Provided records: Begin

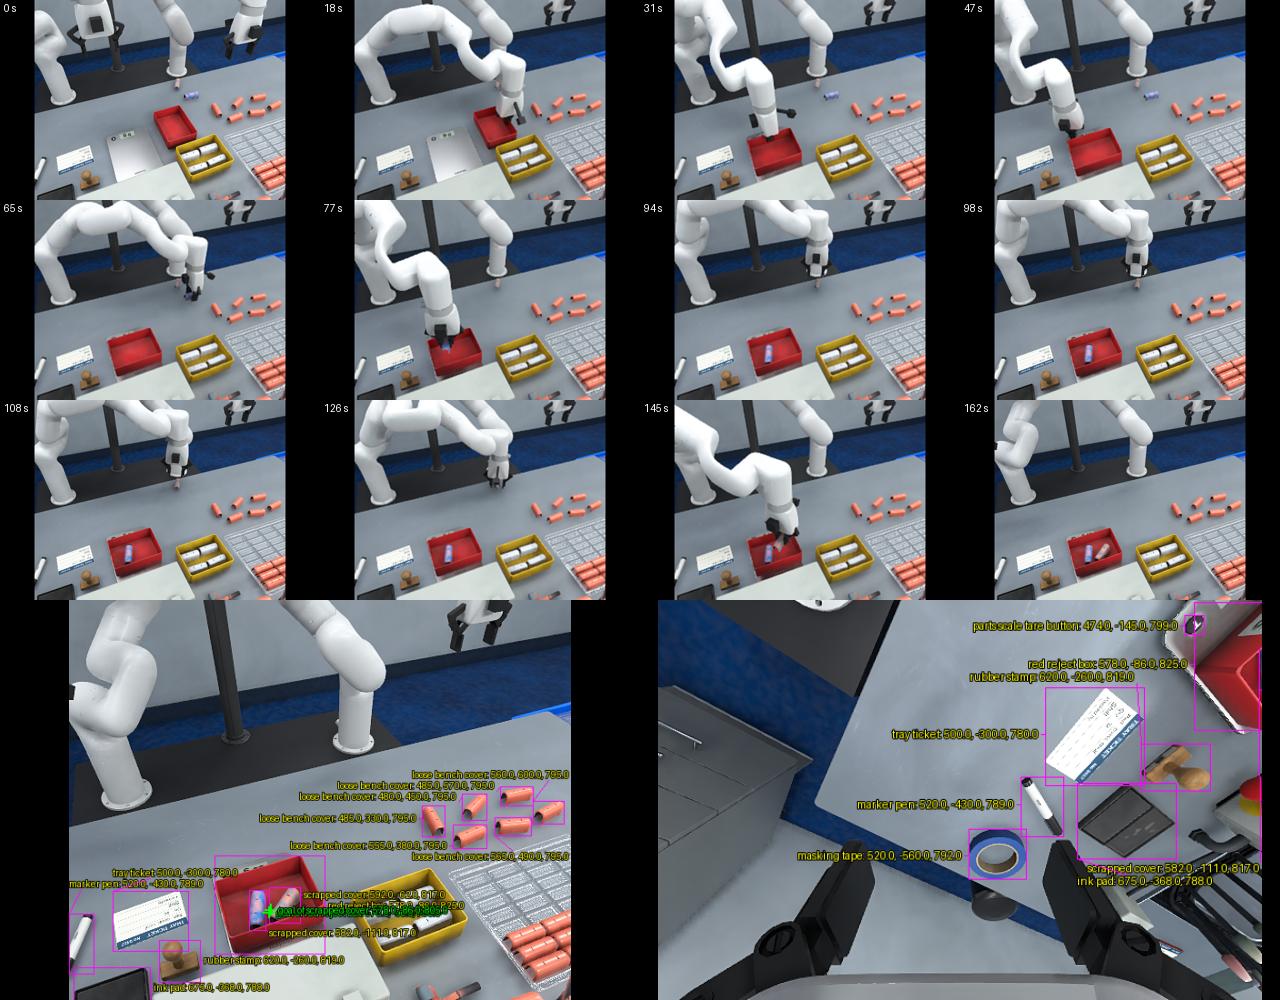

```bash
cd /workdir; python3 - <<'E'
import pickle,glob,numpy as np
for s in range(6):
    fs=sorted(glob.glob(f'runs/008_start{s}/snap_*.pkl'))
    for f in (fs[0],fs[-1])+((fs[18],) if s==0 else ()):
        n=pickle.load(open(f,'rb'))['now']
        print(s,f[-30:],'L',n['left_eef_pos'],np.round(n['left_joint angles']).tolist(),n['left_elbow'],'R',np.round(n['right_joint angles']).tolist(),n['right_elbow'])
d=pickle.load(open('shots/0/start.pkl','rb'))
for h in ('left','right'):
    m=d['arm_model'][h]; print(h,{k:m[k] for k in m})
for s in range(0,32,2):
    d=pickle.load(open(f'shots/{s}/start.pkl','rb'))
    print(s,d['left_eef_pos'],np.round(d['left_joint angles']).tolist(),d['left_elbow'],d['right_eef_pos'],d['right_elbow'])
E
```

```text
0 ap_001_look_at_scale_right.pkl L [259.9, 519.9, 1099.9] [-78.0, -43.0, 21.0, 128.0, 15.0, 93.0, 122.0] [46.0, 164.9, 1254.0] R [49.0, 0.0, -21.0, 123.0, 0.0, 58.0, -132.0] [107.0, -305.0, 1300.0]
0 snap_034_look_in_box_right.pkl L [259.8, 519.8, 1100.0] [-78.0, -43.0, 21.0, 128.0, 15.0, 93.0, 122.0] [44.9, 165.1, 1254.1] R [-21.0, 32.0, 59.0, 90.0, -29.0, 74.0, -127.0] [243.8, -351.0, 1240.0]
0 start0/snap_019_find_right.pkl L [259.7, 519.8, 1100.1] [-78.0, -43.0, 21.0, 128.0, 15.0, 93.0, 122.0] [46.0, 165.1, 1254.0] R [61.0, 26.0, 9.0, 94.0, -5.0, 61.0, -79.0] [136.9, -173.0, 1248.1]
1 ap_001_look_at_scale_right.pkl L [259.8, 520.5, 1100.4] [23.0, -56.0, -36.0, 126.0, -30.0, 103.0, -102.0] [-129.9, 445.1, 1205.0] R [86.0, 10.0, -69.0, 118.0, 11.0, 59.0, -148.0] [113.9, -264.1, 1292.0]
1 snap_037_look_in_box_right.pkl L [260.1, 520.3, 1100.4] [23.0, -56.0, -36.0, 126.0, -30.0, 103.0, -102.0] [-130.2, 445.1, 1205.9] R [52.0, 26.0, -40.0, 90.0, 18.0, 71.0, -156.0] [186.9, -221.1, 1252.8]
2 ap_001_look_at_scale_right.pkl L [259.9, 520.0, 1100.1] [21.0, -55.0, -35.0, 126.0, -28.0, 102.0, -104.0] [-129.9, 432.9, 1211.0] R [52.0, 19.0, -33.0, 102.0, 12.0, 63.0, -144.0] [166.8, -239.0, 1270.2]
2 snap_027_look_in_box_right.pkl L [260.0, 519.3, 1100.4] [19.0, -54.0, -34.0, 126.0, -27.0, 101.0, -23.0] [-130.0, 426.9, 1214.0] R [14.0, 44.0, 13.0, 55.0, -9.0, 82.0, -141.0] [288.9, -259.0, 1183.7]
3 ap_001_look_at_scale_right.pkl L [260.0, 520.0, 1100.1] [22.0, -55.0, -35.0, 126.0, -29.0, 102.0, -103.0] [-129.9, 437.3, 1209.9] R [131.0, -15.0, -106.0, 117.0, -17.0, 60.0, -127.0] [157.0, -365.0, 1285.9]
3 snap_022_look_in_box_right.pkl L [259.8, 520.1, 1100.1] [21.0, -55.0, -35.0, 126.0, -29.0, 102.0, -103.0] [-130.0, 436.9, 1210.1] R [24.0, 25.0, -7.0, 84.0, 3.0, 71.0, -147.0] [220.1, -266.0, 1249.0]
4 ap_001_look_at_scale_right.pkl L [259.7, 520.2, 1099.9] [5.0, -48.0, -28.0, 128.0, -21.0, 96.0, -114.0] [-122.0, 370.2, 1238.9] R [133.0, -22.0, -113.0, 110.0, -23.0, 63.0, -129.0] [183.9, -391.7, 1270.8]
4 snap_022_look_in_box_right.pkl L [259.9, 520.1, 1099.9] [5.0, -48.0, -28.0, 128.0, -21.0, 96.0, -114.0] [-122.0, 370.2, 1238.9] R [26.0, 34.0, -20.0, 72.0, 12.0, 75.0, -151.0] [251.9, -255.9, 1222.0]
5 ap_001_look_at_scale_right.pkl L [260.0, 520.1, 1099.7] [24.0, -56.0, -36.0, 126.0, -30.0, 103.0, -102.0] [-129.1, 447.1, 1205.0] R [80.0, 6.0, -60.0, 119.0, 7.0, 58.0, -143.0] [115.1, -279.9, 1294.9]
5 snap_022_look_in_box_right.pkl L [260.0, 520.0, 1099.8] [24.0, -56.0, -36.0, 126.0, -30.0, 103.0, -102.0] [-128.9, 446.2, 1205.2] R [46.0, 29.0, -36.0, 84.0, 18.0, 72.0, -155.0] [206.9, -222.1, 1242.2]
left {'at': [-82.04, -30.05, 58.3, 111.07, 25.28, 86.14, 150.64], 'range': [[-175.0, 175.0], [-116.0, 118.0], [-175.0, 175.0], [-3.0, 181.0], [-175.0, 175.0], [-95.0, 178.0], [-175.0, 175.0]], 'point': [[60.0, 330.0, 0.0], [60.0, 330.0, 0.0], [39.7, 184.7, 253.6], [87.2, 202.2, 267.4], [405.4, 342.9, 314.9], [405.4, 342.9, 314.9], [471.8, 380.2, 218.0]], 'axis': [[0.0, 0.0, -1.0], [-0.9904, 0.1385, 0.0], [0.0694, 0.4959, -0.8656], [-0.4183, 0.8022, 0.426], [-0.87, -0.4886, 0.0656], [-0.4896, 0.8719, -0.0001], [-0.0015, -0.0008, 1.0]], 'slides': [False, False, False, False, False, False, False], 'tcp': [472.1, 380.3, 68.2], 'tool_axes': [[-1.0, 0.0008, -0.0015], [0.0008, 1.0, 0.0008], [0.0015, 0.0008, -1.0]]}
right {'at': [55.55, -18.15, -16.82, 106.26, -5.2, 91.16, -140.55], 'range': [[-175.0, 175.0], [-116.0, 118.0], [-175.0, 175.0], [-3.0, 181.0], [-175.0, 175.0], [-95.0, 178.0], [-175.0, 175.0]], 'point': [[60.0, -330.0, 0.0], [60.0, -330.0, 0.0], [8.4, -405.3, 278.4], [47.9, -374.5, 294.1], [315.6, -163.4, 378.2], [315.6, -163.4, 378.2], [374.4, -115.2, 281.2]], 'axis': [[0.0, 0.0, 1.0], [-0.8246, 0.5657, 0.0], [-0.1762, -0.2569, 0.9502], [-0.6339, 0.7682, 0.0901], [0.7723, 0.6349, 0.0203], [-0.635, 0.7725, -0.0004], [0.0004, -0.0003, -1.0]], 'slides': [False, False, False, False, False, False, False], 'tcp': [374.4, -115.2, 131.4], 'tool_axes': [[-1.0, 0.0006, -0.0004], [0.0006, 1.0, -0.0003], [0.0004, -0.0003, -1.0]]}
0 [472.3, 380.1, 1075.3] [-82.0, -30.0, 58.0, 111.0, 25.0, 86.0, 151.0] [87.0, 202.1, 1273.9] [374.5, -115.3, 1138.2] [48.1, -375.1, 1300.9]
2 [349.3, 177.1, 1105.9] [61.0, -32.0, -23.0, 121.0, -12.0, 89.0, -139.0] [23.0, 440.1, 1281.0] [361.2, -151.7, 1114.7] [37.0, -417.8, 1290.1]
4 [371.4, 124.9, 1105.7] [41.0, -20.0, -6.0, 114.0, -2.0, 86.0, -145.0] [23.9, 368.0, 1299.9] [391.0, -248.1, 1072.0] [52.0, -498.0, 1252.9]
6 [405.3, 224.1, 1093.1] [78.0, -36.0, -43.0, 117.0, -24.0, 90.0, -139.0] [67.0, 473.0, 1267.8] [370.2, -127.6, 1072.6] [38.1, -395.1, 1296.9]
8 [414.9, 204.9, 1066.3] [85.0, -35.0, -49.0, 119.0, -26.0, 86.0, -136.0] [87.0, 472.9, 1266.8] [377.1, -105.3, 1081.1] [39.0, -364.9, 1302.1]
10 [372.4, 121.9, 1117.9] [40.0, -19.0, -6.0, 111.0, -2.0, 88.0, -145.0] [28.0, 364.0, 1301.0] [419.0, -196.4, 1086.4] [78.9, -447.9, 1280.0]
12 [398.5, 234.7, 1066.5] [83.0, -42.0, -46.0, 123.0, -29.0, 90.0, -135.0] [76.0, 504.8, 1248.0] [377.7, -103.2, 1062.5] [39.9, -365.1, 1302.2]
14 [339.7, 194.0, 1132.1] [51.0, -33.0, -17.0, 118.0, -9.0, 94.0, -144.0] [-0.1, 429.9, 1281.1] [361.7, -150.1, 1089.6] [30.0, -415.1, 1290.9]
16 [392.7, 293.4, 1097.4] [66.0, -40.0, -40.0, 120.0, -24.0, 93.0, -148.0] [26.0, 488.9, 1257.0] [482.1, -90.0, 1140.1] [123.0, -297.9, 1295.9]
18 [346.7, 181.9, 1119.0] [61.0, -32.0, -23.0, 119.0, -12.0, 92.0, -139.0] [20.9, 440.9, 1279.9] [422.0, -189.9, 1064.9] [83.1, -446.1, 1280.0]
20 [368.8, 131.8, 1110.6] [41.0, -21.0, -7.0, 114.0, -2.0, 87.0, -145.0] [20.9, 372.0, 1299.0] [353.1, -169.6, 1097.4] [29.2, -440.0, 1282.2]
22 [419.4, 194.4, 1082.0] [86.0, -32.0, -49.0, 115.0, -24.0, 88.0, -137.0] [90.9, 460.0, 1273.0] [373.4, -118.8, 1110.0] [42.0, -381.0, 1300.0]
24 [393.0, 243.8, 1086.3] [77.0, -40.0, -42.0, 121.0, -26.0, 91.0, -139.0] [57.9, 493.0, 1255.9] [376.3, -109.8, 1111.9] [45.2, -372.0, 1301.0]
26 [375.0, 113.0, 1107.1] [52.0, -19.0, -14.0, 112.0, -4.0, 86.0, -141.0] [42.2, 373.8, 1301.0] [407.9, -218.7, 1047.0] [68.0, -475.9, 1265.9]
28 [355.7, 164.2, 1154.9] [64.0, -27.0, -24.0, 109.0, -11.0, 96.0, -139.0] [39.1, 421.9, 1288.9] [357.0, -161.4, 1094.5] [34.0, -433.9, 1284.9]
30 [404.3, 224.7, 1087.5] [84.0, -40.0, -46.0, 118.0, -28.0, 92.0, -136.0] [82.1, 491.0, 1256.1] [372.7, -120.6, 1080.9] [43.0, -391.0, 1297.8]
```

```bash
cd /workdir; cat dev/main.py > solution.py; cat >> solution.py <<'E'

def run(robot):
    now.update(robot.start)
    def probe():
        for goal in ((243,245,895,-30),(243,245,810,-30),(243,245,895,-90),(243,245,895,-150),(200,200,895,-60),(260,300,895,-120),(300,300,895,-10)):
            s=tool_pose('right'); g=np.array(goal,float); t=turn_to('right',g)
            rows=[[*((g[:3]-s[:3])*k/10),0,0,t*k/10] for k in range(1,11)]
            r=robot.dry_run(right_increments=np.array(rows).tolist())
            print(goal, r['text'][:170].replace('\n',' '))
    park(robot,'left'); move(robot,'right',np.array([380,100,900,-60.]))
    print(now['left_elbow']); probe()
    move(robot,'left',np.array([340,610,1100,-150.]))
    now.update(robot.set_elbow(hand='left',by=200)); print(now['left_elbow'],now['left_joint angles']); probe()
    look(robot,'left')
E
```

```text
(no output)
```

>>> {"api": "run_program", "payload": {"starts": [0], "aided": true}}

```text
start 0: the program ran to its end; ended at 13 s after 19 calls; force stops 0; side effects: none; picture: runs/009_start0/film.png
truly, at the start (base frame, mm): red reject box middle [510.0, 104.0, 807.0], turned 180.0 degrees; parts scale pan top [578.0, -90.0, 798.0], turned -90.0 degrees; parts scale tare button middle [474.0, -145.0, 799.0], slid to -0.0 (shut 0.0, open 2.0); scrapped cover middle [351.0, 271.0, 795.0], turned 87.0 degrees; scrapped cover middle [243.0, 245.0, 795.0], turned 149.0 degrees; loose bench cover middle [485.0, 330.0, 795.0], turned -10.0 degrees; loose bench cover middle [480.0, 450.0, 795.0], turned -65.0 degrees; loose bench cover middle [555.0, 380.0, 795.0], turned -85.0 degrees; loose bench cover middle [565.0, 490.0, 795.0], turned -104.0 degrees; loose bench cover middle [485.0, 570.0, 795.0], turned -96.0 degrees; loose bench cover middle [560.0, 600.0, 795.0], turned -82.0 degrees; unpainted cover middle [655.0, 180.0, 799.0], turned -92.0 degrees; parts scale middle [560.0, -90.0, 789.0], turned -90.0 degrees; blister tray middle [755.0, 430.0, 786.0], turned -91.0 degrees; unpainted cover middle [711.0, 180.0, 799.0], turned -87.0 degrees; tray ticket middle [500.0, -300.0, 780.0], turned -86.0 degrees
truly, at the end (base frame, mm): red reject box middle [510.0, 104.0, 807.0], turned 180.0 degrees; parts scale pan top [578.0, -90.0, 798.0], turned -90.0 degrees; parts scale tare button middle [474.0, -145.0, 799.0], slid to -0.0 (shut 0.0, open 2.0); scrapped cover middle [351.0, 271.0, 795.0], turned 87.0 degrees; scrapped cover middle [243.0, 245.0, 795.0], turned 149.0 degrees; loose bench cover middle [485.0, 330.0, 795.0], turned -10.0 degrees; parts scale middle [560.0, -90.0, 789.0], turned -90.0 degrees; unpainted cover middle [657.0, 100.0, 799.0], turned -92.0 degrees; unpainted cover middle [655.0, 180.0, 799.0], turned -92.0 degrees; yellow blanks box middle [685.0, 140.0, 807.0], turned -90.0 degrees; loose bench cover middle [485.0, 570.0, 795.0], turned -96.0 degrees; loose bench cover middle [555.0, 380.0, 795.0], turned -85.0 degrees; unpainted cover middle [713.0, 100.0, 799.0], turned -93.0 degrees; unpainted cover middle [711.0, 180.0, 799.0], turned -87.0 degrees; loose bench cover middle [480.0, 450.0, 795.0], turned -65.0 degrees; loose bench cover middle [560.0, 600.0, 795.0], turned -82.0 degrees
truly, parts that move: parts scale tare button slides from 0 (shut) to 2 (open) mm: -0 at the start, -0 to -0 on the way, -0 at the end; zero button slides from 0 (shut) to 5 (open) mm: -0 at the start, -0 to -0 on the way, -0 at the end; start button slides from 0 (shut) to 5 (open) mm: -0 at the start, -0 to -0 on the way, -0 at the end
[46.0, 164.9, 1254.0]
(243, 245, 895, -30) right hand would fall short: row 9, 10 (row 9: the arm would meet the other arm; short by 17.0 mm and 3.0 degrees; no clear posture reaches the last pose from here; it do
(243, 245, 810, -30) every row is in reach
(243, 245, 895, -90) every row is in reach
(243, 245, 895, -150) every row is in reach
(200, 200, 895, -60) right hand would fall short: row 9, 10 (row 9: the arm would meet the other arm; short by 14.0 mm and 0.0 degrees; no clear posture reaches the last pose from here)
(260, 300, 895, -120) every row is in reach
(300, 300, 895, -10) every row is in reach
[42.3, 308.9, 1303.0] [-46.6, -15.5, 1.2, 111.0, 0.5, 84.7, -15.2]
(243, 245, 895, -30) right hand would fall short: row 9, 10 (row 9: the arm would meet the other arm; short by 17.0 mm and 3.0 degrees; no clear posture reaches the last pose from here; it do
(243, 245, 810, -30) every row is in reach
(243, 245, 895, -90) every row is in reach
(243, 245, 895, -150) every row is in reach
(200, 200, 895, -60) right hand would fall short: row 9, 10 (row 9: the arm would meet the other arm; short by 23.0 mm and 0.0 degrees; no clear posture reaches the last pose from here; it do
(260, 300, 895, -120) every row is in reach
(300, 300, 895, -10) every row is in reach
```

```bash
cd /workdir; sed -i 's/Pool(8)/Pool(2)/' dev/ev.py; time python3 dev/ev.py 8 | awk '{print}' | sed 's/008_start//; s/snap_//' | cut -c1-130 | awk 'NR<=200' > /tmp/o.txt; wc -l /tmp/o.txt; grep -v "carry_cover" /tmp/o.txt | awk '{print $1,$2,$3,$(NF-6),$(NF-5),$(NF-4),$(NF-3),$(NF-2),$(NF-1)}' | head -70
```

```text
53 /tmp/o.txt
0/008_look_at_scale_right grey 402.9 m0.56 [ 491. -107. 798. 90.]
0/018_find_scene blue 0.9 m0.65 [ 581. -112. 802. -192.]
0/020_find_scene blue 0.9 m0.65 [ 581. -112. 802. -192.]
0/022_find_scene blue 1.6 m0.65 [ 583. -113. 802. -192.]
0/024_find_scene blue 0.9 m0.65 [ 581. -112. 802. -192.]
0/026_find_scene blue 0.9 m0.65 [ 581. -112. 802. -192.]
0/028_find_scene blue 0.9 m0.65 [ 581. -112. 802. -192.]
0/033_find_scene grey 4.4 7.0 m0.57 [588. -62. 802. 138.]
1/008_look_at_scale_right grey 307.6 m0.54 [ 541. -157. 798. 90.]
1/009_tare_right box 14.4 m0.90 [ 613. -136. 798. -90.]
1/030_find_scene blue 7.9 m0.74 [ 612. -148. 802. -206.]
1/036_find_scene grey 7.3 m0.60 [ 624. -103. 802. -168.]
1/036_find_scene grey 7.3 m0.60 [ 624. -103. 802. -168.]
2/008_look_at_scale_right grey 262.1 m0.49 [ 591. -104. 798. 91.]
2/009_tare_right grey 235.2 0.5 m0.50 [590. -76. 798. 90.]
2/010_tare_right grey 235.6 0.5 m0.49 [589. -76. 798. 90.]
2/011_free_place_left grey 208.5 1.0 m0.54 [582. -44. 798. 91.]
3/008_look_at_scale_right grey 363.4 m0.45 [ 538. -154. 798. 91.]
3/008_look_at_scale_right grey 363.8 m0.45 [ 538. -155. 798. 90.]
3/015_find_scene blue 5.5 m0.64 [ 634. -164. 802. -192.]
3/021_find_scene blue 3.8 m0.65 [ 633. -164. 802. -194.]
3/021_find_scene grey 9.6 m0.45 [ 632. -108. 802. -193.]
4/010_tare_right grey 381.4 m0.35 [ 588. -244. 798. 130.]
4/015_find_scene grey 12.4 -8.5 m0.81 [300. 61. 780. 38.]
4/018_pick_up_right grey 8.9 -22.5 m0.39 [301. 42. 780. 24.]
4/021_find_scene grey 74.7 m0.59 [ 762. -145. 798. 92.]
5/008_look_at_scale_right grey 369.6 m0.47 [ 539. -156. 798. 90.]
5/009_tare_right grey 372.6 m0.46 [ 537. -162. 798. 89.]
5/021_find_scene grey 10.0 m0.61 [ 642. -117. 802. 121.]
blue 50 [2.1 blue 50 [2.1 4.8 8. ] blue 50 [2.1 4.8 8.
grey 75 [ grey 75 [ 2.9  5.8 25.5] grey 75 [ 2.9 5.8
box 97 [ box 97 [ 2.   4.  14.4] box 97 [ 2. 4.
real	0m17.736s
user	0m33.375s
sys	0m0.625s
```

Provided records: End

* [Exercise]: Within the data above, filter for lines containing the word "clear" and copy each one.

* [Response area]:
(243, 245, 895, -30) right hand would fall short: row 9, 10 (row 9: the arm would meet the other arm; short by 17.0 mm and 3.0 degrees; no clear posture reaches the last pose from here; it do
(200, 200, 895, -60) right hand would fall short: row 9, 10 (row 9: the arm would meet the other arm; short by 14.0 mm and 0.0 degrees; no clear posture reaches the last pose from here)
(243, 245, 895, -30) right hand would fall short: row 9, 10 (row 9: the arm would meet the other arm; short by 17.0 mm and 3.0 degrees; no clear posture reaches the last pose from here; it do
(200, 200, 895, -60) right hand would fall short: row 9, 10 (row 9: the arm would meet the other arm; short by 23.0 mm and 0.0 degrees; no clear posture reaches the last pose from here; it do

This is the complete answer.